Financiado pelo escritório brasileiro da Friedrich-Ebert-Stiftung (FES), o trabalho da Abras aponta para a necessidade de se repensar o modelo de desenvolvimento que está sendo aplicado no Brasil.

Yamila registra que a pandemia acabou deixando claro a falsidade do conceito. “O discurso de que ele (o agronegócio) alimenta o Brasil é furado”, afirma.

Concretamente, o estudo vai mais longe. “O Agro não alimenta o mundo porque não alimenta nem os brasileiros, como pôde ser visto pela ótica da inflação dos preços alimentares e aumento da fome no Brasil”.

Yamila lembra os mais de 20 milhões de brasileiros que hoje passam fome e os mais de 50% da população em algum grau de situação de risco alimentar.

Drenagem de recursos

Yamila Goldfarb, geógrafa

Foto: Arquivo Pessoal

Yamila Goldfarb, geógrafa

Foto: Arquivo Pessoal

Com base em dados do Produto Interno Bruto do Brasil, o trabalho sentencia que Agro não só não é e não produz a “riqueza do Brasil” como drena a maior parte de recursos públicos em créditos, incentivos, isenções tributárias, perdões de dívidas, entre outras. “O grande lucro fica com empresas de capital estrangeiro como Bunge e Cargill”, denuncia a Abra.

Além disso, o setor depende de pacotes tecnológicos importados de fora e não é um grande gerador de postos de trabalho e renda. “Quem gera empregos são os setores de serviços, indústria e, no campo da agropecuária, a agricultura familiar”, recorda Yamila.

Outro efeito nefasto é a desindustrialização do país.
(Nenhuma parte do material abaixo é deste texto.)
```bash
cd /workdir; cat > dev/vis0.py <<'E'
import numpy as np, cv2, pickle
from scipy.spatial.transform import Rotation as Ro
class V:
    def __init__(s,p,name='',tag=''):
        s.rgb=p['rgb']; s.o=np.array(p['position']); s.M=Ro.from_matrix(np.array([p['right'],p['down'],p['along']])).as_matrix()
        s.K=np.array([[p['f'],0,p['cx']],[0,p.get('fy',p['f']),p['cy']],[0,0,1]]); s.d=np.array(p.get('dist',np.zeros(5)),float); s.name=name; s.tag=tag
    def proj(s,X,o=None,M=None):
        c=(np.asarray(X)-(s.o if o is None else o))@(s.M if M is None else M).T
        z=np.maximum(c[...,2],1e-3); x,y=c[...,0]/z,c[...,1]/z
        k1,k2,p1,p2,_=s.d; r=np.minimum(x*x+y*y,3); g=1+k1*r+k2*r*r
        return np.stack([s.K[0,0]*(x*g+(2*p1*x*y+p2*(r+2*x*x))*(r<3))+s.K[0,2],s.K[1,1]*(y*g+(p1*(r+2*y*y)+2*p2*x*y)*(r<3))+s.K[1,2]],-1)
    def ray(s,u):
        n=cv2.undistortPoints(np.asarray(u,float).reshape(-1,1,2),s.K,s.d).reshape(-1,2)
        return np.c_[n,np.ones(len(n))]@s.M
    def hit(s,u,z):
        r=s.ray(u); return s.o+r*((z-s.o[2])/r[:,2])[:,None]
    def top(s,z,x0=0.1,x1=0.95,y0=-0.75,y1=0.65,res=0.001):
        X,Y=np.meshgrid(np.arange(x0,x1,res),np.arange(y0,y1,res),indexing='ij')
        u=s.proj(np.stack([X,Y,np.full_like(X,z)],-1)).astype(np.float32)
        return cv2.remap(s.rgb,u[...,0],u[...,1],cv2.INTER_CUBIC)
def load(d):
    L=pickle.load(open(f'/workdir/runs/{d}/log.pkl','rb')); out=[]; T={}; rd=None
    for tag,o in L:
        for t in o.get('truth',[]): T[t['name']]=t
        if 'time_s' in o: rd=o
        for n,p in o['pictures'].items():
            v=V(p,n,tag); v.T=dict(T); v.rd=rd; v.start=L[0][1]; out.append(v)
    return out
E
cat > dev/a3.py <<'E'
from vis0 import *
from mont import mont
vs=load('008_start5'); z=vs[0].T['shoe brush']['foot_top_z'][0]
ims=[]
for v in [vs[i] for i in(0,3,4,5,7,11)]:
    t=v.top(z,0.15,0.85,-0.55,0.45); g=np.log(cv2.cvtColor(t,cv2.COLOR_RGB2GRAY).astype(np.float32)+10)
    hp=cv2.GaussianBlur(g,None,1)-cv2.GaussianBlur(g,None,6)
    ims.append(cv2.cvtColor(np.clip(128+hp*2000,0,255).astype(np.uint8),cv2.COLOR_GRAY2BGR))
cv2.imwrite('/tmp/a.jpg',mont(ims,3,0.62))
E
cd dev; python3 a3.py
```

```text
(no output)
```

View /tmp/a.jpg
De acordo com a vice-presidente da Abras, de 2014 para cá, há uma média de fechamento de sete fábricas por dia no Brasil.

“A década de 2000, com o boom das commodities fez com que o projeto nacional, inclusive de outros países da América Latina, abandonasse o setor industrial”, diz Yamila. A consequência disso se vê agora. O alto nível de desemprego.

Poder político

Para Yamila, o agronegócio com seu grande poder político consegue “negociar todas as benesses que a gente cita no estudo, inclusive em detrimento, de outros setores. Como eles não pagam impostos vendendo produtos primários, sem agregar valor, sem processamento, o próprio setor industrial fica de lado”.

Outra faceta desse poder político se mostra na instrumentalização de organismos do estado.

Silvio Porto, professor da Universidade Federal do Recôncavo Baiano (UFRB),

Foto: Arquivo Pessoal

Silvio Porto, professor da Universidade Federal do Recôncavo Baiano (UFRB)

Foto: Arquivo Pessoal

Silvio Porto, professor da Universidade Federal do Recôncavo Baiano (UFRB), recorda que na ocasião que o Ministério da Agricultura apresentou a proposta de desmobilização de armazéns da Companhia Nacional de Abastecimento (Conab), que tem por missão a estocagem de alimentos para a regulação do preço interno, a bancada ruralista no Congresso “não saiu em defesa da estatal e de sua função estratégica para o abastecimento alimentar do país. Agora, com a crise com a China, imediatamente recorrem ao governo para que a Conab compre os excedentes de carne, que não estão sendo exportados”.

Segundo Porto que foi diretor de Política Agrícola e Informações da Conab entre 2003 e 2013, os parlamentares ligados ao agronegócio entendem que a Conab “serve para salvaguardar seus interesses, ao invés de servir para garantir a segurança alimentar e Nutricional da população brasileira”, conclui.